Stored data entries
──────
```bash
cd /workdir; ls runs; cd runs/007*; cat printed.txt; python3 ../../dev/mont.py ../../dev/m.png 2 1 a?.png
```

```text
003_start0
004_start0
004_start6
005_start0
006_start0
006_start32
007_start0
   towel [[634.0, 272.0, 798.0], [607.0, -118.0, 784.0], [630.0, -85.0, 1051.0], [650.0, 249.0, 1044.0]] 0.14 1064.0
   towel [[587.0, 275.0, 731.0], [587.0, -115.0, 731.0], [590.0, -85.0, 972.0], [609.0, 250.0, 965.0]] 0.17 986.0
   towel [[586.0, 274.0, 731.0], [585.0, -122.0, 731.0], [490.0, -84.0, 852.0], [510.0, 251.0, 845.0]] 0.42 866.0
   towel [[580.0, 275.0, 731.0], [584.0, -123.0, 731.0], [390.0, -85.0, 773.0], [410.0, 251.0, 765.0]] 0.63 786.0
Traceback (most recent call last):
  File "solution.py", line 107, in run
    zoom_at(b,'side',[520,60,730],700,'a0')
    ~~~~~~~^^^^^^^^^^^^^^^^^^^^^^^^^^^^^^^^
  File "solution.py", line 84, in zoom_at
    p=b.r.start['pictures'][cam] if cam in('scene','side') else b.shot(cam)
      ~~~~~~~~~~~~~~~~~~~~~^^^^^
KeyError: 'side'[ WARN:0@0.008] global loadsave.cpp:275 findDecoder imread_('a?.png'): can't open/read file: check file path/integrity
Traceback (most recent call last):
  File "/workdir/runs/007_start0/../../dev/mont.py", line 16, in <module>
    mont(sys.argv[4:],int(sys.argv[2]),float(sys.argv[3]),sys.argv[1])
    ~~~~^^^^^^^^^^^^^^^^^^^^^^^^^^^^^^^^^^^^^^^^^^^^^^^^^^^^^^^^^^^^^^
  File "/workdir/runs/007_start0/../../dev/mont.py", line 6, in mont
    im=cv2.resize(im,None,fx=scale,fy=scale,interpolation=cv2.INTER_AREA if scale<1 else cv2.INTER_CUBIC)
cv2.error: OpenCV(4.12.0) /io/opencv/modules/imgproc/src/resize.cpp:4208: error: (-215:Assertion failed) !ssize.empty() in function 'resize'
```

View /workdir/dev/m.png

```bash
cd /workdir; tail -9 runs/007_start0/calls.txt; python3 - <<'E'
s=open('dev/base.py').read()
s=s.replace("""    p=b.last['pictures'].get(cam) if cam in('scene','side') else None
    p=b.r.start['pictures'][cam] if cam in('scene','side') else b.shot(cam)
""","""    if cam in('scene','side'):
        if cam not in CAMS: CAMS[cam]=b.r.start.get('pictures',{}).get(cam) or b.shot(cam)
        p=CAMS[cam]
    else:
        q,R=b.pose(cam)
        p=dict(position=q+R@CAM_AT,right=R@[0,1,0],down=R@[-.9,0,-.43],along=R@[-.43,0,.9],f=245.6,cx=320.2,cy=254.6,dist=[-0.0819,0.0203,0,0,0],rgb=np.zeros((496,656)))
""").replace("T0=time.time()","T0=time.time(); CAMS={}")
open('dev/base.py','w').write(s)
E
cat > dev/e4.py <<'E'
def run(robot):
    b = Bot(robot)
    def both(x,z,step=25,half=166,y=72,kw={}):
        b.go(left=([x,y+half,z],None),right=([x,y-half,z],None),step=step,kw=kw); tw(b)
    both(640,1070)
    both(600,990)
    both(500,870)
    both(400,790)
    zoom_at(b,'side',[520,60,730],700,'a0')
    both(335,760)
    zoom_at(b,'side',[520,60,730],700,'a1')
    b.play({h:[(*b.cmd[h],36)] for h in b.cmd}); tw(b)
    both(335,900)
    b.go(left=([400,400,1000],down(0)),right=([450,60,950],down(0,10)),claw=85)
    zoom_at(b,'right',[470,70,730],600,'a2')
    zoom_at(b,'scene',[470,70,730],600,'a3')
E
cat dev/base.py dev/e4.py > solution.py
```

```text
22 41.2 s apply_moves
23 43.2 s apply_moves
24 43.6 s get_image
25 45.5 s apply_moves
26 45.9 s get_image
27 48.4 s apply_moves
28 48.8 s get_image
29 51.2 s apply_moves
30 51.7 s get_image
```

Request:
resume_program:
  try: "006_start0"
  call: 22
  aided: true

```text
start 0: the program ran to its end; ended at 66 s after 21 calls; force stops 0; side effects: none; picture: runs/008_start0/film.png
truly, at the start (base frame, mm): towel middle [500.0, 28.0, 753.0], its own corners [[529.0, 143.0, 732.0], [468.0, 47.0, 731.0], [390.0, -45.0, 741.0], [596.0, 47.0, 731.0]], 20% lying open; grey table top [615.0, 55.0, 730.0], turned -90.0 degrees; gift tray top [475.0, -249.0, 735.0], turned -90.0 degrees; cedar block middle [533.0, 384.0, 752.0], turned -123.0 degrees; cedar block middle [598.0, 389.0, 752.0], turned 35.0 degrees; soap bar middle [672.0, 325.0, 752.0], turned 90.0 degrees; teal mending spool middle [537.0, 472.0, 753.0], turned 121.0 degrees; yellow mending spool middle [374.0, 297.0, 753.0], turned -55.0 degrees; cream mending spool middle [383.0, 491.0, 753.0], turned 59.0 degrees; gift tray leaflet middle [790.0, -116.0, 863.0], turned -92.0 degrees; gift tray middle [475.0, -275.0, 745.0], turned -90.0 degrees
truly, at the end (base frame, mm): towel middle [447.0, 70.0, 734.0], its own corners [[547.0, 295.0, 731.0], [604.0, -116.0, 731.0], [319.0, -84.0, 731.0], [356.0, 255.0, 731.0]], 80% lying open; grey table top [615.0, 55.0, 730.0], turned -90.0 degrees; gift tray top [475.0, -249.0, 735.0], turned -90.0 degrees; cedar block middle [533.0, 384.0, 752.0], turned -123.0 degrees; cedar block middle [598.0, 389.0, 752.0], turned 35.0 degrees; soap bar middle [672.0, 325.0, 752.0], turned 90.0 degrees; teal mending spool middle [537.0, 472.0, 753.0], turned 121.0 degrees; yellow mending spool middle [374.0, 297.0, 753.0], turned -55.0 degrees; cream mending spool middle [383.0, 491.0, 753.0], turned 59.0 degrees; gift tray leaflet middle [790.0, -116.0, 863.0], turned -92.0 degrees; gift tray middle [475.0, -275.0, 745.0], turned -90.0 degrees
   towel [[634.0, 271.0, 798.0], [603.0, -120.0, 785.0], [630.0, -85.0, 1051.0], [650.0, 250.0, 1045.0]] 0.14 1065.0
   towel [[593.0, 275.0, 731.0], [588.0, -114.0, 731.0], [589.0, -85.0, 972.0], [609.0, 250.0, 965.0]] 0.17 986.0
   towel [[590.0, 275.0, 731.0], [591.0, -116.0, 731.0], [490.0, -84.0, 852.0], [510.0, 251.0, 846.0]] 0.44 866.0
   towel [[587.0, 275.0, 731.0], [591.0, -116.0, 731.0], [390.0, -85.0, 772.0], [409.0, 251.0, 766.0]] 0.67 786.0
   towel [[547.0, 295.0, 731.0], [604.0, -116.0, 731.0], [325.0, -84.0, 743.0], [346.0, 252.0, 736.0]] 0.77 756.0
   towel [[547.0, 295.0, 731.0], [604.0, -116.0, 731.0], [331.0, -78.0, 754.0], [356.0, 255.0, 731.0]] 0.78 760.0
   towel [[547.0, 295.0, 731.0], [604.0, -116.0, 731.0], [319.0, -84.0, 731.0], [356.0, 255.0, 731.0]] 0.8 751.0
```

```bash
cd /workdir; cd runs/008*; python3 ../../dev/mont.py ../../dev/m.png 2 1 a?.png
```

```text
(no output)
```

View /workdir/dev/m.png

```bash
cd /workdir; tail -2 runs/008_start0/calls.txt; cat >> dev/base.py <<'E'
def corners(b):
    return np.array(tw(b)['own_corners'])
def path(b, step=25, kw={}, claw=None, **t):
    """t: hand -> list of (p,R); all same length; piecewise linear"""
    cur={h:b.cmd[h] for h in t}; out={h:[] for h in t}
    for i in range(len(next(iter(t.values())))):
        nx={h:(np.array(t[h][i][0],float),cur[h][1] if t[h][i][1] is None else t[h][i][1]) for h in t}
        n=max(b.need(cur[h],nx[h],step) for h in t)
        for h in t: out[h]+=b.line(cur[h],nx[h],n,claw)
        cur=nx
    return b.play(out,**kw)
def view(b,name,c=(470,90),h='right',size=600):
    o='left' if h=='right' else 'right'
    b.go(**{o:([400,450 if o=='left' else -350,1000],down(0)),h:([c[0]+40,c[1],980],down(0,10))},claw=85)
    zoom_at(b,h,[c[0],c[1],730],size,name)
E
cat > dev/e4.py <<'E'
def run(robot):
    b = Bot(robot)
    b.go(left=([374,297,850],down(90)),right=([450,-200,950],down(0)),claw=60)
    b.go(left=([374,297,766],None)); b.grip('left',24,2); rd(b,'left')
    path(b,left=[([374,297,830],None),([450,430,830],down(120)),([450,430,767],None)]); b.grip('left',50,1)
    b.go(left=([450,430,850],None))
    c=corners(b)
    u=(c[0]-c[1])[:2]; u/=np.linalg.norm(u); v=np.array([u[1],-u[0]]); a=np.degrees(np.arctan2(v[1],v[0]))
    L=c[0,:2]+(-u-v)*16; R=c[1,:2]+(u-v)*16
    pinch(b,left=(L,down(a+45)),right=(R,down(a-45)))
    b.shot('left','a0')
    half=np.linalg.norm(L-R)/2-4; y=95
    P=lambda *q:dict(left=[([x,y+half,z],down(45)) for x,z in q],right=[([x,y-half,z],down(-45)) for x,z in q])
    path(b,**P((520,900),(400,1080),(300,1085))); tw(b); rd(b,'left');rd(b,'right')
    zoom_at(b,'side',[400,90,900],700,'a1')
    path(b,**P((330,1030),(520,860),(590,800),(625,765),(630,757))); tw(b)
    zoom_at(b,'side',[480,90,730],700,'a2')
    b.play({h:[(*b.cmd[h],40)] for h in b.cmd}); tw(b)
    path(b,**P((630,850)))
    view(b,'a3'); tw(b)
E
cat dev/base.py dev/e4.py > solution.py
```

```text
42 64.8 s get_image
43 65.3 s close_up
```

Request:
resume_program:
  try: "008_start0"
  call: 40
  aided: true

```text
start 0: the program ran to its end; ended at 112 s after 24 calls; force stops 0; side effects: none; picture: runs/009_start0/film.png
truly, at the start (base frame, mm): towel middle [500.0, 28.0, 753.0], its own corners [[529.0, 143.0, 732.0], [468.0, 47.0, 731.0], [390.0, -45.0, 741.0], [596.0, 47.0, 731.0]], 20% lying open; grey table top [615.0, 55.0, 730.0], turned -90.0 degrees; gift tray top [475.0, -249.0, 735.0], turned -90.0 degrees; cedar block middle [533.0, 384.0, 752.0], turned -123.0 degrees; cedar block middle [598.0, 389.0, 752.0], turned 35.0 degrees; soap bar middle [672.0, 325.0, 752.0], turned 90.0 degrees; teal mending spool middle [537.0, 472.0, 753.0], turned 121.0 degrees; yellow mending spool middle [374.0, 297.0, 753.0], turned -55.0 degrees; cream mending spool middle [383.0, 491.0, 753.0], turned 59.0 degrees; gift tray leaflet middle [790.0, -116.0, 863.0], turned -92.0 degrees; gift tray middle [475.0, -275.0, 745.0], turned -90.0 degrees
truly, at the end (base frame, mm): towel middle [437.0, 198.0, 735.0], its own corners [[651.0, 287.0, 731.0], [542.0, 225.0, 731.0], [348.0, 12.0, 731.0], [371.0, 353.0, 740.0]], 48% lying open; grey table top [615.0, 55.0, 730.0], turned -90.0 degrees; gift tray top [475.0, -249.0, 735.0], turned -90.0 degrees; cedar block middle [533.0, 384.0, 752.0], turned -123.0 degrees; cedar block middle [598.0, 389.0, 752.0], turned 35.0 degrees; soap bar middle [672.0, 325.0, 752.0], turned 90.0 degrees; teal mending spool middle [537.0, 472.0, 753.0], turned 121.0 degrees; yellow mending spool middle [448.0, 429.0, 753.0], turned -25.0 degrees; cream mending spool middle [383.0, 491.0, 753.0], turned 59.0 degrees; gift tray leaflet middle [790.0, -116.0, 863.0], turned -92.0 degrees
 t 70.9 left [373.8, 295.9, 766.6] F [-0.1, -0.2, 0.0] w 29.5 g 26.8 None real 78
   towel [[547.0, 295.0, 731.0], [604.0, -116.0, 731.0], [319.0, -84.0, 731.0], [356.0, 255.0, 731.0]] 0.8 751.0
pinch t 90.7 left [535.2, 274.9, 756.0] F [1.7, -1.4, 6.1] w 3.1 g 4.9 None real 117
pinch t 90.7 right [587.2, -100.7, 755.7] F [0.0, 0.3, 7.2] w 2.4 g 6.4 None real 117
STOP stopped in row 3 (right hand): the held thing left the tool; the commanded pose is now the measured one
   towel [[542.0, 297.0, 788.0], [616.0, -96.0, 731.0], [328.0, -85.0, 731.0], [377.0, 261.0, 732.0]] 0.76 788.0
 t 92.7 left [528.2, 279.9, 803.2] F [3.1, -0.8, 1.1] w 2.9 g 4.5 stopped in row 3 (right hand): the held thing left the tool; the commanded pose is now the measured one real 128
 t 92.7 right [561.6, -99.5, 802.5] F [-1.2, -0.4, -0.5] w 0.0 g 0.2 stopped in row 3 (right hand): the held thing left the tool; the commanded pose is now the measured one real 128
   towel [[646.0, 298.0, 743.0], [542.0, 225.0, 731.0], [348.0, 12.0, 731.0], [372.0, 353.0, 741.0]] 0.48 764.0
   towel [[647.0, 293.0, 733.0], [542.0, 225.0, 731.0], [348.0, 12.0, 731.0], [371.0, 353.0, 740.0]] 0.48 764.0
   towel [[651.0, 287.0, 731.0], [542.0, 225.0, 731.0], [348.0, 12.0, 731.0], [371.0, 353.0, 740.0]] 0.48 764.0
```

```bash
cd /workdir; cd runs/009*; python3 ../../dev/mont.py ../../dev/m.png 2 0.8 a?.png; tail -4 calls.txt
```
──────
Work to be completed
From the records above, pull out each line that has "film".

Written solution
start 0: the program ran to its end; ended at 66 s after 21 calls; force stops 0; side effects: none; picture: runs/008_start0/film.png
start 0: the program ran to its end; ended at 112 s after 24 calls; force stops 0; side effects: none; picture: runs/009_start0/film.png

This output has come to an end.